Mais la Commission est restée fidèle à elle-même et à la complexité administrative qui est sa marque de fabrique. Ainsi, les niveaux de « taxe compensatoire » supplémentaires seront différents, très différents, selon les constructeurs chinois. Ils sont aujourd’hui tous taxés à hauteur de 10% et les droits de douane supplémentaires sont « à la tête du client ». Soit, selon le communiqué de presse, 17,4% en plus pour BYD, 20% pour Geely (Zeekr, Volvo, Lotus, Polestar) et 38,1% pour SAIC (MG, IM Motors). Les autres constructeurs chinois concernés par l’enquête pour dumping et qui ont coopéré auront des droits de douane supplémentaires à hauteur de 21%. Et ceux qui n’ont pas coopéré se verront taxés en plus à hauteur de 38,1%. Enfin pour Tesla, constructeur américain dont une partie des véhicules vendus en Europe sont fabriqués dans son usine chinoise de Shanghai, la Commission annonce que son taux individualisé est toujours en cours de calcul…

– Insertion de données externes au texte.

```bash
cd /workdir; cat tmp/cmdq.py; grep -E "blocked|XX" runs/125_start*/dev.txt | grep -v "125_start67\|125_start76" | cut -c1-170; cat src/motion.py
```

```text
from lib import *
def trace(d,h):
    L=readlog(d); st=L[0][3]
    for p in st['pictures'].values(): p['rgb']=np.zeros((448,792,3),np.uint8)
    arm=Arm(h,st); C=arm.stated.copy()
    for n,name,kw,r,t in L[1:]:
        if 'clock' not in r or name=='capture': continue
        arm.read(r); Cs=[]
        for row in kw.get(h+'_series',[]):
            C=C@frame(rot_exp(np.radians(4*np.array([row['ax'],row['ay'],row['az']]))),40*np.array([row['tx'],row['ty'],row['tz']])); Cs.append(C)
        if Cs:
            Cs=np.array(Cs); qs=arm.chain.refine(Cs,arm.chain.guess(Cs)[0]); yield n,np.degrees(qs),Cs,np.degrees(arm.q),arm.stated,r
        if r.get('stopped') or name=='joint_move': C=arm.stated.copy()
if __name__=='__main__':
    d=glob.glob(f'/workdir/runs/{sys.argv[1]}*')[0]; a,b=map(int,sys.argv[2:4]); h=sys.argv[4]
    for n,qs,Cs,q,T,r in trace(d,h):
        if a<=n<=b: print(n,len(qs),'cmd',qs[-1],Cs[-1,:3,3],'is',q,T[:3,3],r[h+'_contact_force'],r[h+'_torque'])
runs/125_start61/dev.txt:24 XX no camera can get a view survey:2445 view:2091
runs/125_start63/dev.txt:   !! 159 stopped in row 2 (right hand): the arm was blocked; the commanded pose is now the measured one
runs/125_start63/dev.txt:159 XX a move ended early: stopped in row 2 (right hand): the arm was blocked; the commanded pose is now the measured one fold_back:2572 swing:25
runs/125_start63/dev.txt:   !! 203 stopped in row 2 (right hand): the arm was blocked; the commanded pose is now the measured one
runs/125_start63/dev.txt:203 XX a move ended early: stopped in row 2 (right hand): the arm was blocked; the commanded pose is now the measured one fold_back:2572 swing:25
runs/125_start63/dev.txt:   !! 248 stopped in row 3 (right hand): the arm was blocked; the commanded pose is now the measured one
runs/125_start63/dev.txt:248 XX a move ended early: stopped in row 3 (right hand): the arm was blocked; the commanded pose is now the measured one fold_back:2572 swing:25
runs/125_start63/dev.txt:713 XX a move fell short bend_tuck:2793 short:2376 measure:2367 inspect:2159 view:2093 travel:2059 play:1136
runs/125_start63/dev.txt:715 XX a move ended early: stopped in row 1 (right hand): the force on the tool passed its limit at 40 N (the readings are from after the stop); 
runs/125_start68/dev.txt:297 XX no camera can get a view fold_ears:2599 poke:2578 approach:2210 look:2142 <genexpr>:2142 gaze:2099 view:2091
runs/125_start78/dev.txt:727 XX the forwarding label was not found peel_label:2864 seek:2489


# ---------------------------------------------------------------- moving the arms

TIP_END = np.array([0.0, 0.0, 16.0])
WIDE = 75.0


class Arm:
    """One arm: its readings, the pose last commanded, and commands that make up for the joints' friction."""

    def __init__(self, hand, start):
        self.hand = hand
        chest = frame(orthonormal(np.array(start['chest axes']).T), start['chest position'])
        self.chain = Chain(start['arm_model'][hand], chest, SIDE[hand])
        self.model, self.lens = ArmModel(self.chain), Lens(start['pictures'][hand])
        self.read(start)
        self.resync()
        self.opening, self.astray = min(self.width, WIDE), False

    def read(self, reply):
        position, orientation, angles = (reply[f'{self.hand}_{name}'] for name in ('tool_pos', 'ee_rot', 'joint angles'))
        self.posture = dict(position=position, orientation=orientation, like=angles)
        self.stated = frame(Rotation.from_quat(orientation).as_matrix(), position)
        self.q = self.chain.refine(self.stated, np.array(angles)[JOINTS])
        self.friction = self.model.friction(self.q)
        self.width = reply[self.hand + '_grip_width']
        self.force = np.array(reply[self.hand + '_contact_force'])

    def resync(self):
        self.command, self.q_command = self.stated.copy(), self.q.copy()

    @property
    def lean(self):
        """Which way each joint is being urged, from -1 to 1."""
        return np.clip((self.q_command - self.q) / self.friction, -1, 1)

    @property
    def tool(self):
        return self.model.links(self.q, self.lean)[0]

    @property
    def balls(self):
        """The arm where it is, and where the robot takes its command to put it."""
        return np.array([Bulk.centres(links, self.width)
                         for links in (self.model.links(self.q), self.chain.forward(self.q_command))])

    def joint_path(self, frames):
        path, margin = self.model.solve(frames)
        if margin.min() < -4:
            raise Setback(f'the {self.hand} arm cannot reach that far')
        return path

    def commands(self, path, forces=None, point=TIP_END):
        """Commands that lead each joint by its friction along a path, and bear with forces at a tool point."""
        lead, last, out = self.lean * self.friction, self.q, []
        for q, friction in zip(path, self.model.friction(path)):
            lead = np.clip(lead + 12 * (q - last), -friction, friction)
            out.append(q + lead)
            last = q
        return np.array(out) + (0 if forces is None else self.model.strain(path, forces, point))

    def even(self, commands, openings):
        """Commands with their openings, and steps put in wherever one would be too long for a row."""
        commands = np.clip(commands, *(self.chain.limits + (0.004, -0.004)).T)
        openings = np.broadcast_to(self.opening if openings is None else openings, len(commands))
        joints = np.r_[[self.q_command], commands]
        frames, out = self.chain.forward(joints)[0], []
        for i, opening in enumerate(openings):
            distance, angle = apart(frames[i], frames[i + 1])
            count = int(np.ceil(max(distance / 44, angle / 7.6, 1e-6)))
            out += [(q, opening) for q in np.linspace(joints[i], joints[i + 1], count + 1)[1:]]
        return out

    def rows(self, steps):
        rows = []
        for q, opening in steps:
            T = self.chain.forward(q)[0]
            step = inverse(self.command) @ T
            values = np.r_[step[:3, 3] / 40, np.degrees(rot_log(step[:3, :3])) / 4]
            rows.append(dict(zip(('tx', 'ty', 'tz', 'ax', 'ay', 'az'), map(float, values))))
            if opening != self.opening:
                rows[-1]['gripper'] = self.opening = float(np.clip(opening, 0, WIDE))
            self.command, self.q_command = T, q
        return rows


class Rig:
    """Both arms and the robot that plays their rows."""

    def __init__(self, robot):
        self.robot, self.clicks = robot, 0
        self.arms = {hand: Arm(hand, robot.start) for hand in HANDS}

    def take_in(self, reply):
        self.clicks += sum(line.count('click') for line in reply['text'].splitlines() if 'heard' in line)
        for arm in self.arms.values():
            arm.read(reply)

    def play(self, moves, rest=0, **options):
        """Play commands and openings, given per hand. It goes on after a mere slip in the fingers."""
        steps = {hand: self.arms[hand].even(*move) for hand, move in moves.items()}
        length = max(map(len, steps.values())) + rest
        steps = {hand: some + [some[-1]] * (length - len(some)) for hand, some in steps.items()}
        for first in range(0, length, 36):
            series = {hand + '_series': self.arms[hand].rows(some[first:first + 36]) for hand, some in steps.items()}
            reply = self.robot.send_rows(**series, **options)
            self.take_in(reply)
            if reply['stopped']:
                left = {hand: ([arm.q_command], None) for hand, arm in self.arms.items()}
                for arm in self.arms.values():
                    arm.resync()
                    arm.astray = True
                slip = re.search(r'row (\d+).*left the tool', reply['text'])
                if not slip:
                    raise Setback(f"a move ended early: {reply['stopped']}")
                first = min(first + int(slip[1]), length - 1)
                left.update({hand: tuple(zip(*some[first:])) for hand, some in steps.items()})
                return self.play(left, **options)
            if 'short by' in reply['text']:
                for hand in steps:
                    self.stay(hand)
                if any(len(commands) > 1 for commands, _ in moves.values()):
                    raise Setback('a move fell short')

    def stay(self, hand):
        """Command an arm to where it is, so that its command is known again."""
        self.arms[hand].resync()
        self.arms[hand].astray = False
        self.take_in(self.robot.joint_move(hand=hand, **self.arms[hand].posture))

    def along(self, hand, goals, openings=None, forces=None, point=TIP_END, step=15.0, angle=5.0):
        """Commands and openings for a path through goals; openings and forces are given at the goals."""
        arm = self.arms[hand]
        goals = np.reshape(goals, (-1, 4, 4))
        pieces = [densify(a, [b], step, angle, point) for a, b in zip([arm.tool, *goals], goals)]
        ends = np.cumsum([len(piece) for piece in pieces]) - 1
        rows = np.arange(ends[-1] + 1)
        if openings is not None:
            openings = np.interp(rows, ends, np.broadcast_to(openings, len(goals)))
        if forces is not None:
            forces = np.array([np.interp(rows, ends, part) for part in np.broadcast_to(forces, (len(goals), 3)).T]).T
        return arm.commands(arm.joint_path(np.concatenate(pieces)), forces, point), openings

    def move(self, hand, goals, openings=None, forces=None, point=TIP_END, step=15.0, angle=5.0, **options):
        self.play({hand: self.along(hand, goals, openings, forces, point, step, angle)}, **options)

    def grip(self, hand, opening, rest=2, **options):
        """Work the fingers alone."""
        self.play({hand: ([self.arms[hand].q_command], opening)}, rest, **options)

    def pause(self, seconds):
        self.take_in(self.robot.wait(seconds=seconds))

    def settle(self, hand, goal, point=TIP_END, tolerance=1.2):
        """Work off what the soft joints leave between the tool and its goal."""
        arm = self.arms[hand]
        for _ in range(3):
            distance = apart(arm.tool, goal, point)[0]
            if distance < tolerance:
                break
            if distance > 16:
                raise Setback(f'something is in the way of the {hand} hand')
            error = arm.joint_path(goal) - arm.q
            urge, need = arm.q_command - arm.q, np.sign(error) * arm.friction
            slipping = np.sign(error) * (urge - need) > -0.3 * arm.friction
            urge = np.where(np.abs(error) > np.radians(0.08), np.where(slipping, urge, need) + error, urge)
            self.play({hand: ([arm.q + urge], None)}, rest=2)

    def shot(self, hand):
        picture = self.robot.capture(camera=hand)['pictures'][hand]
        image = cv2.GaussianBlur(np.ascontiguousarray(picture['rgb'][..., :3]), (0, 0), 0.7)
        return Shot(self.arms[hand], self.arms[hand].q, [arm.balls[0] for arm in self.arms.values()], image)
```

Les nouvelles taxes devraient être appliquées avant le 4 juillet, soit 9 mois après l’ouverture de l’enquête pour dumping. Et il n’est pas sûr qu’elles soient efficaces. Selon une enquête de la banque d’affaires Morgan Stanley à partir d’une hypothèse d’une augmentation de 20% des droits de douane, les constructeurs chinois resteraient très compétitifs et feraient juste moins de profits par voiture vendue. « Les fabricants chinois sont tellement efficaces et en avance que des droits de douane de ce type ne devraient pas avoir d’impact. Ils resteront plus compétitifs que leurs concurrents européens », estime sur CNBC Anthony Sassine, stratège principal en matière d’investissement de KraneShares.

Mesures de rétorsion

Il faut aussi s’attendre à des mesures de rétorsion de Pékin. « Cette enquête antisubventions est purement protectionniste, a déclaré le porte-parole du ministère chinois des Affaires étrangères, Lin Jian. La Chine prendra toutes les mesures nécessaires pour défendre nos droits et intérêts légitimes ». La Chine pourrait augmenter les droits de douane sur les importations de produits européenne dans l’agriculture, l’aviation et bien sûr l’automobile. Pékin a déjà annoncé en janvier une enquête visant les eaux-de-vie de vin importées de l’Union européenne (dont le Cognac), le vin, les produits laitiers, le porc et les voitures de grosses cylindrées.

Voilà pourquoi l’Allemagne a tenté avec l’aide de la Suède et de la Hongrie d’éviter une hausse des taux de douane que souhaitait en revanche la France et l’Espagne. Les constructeurs allemands de voitures de haut de gamme sont directement menacés, mais en fait pas seulement. Il pourrait aussi y avoir un traitement défavorable à l’égard de l’ensemble des constructeurs européens extrêmement dépendants des batteries chinoises pour leurs véhicules électriques. La Chine domine totalement la fabrication des batteries lithium-ion, l’élément le plus important d’un véhicule électrique, et également le raffinage des matières premières indispensables à leur production. Les deux leaders mondiaux de la production de batteries sont les groupes chinois BYD et CATL.